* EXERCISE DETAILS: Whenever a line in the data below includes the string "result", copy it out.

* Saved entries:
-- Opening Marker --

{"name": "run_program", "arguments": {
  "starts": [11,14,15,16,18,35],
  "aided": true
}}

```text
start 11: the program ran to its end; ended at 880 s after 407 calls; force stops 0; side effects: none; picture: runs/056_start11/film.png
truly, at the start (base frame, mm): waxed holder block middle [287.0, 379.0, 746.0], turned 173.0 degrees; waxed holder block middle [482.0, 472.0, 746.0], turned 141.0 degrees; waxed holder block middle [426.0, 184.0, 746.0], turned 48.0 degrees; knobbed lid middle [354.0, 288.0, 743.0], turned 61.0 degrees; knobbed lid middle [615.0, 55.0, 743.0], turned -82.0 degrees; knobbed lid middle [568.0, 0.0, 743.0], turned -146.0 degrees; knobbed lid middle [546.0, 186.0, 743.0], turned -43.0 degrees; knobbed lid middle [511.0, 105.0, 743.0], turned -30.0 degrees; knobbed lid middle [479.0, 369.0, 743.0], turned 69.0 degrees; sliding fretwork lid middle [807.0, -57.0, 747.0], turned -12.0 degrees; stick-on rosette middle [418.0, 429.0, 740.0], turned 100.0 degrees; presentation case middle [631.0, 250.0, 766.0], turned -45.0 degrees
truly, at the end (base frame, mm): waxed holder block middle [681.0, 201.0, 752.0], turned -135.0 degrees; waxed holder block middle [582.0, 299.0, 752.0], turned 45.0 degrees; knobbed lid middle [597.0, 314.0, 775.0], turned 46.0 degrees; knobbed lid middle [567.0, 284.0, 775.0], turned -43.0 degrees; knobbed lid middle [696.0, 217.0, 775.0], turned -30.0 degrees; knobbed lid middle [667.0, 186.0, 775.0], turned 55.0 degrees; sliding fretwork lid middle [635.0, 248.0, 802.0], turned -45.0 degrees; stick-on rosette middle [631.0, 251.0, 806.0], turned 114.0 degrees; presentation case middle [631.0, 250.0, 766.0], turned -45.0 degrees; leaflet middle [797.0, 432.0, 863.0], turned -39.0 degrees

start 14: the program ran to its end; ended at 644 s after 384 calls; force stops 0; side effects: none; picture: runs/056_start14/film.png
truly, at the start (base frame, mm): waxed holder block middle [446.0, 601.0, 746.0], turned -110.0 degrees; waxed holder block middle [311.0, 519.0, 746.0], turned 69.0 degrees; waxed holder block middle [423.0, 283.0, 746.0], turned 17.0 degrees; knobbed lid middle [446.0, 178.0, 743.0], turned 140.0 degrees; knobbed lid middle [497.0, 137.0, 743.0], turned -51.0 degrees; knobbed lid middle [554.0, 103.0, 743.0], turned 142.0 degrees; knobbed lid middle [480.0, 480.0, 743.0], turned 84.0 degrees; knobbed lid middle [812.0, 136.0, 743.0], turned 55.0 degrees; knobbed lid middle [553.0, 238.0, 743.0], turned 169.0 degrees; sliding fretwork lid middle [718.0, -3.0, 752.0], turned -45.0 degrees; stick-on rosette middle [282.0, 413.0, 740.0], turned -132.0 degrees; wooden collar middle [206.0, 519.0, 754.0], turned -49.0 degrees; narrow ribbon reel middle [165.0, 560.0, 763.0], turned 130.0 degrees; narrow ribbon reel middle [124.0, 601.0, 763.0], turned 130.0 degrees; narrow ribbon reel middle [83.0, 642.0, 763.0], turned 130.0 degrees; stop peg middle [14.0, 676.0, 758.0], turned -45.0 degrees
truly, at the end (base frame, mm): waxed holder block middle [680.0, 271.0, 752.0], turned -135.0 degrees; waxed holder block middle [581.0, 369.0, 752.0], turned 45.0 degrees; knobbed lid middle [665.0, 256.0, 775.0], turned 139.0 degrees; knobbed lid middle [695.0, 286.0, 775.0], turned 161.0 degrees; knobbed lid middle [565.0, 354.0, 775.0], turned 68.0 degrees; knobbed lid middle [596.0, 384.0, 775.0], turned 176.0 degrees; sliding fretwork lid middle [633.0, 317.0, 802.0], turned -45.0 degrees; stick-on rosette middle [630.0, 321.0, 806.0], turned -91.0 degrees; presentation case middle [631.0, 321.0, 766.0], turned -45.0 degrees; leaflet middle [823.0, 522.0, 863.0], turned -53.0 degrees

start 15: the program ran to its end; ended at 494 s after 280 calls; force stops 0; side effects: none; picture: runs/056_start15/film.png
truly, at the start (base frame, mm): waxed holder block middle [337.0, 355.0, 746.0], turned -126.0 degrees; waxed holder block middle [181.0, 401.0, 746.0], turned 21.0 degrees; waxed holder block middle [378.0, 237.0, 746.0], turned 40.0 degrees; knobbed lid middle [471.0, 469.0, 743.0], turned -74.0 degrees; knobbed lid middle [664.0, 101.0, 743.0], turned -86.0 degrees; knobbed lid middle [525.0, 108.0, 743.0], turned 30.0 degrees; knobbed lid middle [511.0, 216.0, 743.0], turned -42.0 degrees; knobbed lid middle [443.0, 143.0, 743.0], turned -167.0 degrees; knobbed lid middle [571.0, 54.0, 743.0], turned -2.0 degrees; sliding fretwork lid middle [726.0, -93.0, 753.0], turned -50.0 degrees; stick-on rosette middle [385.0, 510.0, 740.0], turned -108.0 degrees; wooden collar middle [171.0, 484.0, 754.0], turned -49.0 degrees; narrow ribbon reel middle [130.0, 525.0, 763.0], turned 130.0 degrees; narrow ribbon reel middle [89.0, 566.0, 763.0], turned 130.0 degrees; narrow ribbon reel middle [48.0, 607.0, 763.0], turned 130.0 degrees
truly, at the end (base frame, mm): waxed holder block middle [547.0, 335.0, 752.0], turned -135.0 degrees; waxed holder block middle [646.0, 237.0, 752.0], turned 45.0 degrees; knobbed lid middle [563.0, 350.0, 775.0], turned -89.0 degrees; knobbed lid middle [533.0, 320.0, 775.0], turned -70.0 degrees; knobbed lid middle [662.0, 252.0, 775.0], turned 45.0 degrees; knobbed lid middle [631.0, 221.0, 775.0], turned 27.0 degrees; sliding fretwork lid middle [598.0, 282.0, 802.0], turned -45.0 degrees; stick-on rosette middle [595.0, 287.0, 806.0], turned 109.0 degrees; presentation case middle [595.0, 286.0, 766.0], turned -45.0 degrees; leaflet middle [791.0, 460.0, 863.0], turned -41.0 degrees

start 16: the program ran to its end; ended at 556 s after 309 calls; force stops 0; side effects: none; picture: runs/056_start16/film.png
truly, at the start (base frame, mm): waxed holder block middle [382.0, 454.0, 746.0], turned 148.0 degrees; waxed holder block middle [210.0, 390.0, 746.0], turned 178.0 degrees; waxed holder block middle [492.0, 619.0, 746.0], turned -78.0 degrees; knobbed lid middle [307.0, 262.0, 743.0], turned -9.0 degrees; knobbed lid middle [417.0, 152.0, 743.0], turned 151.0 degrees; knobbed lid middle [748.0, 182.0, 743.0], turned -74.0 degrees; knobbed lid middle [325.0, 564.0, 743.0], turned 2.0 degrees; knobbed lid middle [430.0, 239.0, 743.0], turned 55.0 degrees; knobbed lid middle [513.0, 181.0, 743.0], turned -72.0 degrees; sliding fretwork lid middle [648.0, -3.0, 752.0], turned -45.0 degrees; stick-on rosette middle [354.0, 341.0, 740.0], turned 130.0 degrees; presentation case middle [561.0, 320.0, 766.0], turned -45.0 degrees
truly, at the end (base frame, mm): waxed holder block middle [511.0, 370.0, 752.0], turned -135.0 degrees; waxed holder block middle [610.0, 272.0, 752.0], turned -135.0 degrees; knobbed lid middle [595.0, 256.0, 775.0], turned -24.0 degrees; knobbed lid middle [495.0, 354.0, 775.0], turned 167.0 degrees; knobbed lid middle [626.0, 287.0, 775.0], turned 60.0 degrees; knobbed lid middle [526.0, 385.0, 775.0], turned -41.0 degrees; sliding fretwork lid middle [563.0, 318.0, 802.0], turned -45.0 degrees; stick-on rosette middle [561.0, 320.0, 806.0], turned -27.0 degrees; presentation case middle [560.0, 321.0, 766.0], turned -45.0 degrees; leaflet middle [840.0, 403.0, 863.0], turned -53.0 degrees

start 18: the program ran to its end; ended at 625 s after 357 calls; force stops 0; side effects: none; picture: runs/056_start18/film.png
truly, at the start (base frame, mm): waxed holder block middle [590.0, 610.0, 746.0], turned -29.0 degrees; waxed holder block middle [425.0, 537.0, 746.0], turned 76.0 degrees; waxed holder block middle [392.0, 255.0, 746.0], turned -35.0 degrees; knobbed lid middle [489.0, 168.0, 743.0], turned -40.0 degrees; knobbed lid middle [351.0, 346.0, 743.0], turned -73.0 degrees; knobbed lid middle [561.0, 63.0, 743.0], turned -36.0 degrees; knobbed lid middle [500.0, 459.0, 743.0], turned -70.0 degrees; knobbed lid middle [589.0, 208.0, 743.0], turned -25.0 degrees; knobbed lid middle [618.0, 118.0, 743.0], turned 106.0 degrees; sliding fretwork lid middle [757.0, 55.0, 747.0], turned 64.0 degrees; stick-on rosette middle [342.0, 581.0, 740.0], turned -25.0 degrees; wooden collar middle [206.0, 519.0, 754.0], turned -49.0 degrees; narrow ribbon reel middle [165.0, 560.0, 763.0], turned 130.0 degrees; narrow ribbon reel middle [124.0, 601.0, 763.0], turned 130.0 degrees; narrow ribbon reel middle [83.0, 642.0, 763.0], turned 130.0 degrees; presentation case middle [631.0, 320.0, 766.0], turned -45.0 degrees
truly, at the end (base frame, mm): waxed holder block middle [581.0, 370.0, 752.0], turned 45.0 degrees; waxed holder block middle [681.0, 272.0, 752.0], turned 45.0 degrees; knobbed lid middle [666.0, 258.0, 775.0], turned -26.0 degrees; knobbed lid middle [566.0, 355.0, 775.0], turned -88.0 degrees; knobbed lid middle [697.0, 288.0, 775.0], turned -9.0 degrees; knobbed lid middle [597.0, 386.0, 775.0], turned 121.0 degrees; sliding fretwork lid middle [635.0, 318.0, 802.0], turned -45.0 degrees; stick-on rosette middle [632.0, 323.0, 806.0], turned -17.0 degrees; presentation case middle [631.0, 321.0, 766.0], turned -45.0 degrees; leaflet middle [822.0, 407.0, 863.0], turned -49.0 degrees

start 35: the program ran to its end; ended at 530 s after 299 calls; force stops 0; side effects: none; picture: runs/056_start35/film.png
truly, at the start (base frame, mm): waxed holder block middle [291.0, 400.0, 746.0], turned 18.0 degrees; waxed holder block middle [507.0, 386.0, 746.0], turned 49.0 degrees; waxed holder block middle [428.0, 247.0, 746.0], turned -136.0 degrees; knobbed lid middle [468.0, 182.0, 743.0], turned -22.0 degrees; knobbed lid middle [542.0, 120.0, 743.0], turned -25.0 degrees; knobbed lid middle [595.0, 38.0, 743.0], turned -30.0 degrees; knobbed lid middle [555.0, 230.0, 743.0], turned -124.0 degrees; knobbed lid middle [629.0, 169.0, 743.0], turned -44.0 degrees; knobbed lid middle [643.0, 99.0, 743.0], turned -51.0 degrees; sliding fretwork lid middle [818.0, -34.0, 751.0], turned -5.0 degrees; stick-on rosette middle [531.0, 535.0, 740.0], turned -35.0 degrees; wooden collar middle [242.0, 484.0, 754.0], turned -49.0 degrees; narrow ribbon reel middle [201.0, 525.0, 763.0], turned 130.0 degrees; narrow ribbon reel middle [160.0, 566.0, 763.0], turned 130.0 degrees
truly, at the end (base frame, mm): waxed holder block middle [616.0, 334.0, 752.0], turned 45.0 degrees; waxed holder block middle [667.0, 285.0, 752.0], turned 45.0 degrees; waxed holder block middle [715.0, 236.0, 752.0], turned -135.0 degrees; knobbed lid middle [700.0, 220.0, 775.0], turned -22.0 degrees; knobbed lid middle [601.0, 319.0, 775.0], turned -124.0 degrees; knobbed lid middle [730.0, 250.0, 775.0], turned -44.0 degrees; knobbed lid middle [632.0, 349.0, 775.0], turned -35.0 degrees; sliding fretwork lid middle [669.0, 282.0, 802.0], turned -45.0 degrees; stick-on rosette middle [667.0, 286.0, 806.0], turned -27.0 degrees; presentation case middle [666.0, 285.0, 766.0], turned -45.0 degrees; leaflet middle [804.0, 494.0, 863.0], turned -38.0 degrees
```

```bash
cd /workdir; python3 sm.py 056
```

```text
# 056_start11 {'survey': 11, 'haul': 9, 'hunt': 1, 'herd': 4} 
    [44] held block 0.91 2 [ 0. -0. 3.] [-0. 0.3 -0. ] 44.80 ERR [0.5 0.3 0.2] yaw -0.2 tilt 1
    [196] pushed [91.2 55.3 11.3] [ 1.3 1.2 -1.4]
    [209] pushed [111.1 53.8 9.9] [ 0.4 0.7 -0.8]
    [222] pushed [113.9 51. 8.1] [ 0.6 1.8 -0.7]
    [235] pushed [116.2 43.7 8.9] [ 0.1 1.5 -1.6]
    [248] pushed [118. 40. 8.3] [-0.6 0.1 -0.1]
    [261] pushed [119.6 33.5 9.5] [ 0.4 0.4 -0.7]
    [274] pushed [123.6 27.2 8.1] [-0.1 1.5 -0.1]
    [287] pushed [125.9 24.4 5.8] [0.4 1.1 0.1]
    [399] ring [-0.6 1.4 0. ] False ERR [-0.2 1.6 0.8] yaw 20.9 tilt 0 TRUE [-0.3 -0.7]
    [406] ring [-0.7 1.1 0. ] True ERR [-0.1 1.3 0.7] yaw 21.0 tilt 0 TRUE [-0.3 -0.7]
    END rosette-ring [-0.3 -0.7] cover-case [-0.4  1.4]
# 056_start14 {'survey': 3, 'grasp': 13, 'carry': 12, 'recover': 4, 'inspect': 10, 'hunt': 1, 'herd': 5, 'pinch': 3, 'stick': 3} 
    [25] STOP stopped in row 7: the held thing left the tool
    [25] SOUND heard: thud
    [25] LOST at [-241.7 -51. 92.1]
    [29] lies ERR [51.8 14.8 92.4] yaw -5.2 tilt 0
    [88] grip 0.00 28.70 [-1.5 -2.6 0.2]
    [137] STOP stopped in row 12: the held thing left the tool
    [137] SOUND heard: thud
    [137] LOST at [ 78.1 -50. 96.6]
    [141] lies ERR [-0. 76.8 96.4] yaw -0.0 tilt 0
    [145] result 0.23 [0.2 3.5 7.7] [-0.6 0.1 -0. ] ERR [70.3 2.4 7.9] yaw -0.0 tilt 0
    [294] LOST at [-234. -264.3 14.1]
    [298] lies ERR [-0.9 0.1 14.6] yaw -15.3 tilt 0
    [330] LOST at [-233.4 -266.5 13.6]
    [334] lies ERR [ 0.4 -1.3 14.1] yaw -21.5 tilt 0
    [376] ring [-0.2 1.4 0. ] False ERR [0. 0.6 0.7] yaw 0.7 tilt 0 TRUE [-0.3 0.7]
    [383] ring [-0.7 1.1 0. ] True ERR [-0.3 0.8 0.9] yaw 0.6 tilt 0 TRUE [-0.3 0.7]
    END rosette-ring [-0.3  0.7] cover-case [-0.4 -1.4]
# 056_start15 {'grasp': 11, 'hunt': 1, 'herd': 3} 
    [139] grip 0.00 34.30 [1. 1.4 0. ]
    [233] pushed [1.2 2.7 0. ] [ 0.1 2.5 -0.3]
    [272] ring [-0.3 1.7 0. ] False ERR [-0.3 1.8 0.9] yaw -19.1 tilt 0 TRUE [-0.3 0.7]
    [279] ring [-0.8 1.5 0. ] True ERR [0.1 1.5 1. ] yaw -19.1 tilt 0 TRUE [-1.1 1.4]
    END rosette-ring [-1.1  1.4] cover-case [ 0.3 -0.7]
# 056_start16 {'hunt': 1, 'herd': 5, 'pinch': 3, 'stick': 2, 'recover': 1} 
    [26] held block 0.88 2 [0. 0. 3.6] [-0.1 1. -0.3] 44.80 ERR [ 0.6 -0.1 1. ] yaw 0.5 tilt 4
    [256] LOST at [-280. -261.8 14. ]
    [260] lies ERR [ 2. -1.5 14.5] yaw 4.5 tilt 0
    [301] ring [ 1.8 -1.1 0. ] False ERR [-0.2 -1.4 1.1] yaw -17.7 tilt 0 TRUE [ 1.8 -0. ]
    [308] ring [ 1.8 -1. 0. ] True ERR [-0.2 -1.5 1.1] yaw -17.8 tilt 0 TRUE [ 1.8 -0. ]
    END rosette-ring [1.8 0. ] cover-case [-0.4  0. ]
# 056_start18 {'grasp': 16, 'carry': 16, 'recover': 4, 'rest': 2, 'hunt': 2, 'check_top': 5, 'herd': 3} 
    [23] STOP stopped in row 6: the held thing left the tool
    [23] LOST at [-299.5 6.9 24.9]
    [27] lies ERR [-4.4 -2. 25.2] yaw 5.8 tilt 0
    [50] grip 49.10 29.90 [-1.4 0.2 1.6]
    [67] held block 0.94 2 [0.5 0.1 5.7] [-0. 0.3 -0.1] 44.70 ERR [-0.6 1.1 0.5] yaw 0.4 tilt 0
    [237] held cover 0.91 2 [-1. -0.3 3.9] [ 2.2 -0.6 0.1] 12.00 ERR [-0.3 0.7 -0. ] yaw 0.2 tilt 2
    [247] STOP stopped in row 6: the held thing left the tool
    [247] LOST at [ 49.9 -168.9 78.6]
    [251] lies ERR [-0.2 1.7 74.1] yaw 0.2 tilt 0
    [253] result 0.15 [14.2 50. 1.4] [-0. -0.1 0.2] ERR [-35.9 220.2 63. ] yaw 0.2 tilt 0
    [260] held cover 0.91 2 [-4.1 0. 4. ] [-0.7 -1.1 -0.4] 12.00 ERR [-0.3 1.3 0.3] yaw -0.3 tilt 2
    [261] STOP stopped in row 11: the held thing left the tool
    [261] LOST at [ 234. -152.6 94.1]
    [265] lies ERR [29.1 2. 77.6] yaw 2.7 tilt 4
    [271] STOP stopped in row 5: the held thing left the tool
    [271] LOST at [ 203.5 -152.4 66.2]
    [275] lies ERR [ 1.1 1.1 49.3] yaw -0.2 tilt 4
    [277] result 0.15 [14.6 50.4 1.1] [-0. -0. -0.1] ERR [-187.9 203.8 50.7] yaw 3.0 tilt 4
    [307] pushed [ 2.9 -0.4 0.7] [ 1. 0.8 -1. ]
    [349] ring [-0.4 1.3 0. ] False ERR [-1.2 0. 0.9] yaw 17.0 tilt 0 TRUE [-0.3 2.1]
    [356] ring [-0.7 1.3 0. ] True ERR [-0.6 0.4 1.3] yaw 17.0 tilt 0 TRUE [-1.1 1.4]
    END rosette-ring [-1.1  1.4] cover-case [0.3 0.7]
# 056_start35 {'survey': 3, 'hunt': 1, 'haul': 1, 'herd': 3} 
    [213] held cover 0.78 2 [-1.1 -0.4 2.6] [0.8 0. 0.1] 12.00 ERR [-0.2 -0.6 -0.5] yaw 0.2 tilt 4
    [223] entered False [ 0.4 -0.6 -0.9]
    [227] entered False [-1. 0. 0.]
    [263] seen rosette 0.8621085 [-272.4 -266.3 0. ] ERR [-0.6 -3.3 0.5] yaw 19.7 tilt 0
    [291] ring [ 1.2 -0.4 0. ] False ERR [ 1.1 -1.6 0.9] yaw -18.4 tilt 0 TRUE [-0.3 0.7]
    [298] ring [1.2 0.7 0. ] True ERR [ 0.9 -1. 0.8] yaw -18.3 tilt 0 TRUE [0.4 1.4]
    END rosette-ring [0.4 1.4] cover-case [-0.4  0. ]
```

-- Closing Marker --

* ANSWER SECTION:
    [145] result 0.23 [0.2 3.5 7.7] [-0.6 0.1 -0. ] ERR [70.3 2.4 7.9] yaw -0.0 tilt 0
    [253] result 0.15 [14.2 50. 1.4] [-0. -0.1 0.2] ERR [-35.9 220.2 63. ] yaw 0.2 tilt 0
    [277] result 0.15 [14.6 50.4 1.1] [-0. -0. -0.1] ERR [-187.9 203.8 50.7] yaw 3.0 tilt 4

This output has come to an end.